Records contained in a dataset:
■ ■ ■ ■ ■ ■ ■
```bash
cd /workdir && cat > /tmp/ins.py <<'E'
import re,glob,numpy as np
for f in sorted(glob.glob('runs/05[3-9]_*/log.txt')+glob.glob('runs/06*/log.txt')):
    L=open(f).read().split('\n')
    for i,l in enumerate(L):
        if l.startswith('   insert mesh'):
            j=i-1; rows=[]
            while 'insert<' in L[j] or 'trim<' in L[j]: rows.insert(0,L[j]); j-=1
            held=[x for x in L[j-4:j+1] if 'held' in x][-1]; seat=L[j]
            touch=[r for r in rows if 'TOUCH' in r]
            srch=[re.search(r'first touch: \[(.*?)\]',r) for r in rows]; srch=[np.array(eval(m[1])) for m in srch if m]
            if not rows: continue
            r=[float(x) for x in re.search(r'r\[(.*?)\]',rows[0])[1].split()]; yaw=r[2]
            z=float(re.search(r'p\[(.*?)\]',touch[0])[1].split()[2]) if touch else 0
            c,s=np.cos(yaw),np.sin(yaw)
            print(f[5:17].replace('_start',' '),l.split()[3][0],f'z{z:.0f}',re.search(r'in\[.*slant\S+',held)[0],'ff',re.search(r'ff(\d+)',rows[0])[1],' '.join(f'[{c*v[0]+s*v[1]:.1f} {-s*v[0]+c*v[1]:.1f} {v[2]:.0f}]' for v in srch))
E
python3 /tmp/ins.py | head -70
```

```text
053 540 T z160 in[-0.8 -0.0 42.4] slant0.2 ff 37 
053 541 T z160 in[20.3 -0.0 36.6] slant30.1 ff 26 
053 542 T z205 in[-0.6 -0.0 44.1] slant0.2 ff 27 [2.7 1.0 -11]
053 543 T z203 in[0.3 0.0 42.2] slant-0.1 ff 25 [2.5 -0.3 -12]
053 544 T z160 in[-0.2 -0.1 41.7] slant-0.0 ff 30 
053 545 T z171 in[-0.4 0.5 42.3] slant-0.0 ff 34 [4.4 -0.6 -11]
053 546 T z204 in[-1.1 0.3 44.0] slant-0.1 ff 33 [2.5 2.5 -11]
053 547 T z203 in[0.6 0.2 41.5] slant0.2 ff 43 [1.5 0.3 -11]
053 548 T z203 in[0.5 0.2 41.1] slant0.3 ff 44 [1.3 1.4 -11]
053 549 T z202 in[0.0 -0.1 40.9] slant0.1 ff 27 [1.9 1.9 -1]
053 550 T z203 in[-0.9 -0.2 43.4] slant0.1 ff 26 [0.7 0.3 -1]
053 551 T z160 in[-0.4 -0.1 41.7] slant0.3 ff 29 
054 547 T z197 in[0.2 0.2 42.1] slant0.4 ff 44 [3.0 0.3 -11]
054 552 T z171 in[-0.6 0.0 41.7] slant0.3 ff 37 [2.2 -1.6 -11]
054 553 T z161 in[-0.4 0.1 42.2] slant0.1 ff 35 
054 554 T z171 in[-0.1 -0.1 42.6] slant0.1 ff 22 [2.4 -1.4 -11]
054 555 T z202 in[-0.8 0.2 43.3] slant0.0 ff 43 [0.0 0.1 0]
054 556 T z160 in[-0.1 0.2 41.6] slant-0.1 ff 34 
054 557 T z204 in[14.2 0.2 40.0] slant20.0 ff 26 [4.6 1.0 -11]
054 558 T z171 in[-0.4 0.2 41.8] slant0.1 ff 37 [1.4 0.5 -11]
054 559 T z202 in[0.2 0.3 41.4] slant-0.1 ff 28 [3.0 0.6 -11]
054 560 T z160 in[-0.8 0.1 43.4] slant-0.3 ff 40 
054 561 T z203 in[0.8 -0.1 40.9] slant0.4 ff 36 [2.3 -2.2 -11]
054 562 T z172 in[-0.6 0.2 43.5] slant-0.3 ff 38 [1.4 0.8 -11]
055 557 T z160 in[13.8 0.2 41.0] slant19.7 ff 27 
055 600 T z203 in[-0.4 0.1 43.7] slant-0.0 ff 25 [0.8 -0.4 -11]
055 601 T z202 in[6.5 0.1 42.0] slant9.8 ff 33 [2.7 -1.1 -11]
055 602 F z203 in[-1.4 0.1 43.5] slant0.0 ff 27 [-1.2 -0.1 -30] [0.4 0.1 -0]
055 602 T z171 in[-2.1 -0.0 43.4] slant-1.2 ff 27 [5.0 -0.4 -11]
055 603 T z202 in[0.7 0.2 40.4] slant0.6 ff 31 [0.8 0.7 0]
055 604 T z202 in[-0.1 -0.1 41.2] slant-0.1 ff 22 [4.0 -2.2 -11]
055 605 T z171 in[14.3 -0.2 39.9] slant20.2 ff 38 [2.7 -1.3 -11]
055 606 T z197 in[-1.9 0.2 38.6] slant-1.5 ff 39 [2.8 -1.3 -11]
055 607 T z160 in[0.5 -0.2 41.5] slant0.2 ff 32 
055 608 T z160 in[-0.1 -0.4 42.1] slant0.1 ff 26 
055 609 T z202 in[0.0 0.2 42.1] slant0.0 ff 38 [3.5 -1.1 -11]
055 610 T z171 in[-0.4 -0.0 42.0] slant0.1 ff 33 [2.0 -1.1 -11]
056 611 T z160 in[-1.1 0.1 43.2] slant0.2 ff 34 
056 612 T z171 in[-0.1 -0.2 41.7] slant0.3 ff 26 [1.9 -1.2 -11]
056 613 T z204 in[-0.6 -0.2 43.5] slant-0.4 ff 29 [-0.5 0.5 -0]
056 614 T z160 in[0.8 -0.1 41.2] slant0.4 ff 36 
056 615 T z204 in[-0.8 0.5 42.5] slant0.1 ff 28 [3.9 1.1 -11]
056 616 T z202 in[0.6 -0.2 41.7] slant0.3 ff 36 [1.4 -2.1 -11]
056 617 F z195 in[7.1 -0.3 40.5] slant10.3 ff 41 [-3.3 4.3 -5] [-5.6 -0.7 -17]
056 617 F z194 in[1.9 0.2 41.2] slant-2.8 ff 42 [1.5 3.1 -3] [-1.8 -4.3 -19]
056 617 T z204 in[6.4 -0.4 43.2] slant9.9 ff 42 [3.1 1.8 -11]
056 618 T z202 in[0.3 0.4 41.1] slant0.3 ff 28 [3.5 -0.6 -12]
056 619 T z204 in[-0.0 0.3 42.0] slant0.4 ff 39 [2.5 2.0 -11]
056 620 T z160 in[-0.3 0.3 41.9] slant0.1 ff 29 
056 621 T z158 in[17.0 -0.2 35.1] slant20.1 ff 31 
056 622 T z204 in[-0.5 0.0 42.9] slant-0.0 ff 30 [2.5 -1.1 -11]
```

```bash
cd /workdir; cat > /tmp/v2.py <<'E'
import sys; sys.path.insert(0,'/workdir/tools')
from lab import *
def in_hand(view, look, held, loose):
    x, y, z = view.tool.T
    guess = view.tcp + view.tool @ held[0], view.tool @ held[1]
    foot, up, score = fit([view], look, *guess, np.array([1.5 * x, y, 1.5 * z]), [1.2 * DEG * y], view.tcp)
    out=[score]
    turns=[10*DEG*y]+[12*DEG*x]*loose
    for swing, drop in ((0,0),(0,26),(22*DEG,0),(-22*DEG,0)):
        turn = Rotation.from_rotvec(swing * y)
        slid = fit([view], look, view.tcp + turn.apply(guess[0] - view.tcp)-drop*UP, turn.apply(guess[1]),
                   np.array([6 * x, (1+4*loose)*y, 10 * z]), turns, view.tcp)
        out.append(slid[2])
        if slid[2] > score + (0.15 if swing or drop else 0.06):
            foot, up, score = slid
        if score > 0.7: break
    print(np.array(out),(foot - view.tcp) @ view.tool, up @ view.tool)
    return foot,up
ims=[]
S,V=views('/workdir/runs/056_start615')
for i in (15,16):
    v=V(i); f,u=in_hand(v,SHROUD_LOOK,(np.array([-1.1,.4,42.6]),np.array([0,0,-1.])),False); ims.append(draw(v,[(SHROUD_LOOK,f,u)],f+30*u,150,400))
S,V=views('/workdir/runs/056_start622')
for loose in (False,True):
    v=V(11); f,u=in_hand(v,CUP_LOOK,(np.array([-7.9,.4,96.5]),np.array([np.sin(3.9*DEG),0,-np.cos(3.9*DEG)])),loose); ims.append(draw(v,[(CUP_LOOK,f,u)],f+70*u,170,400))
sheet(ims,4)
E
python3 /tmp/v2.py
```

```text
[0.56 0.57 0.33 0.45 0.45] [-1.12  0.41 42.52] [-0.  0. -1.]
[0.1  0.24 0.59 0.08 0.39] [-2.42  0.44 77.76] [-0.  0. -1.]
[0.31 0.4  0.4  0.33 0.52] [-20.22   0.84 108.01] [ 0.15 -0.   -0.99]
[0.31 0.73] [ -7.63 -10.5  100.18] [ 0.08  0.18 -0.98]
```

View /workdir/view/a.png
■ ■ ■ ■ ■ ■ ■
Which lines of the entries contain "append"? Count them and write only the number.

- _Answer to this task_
3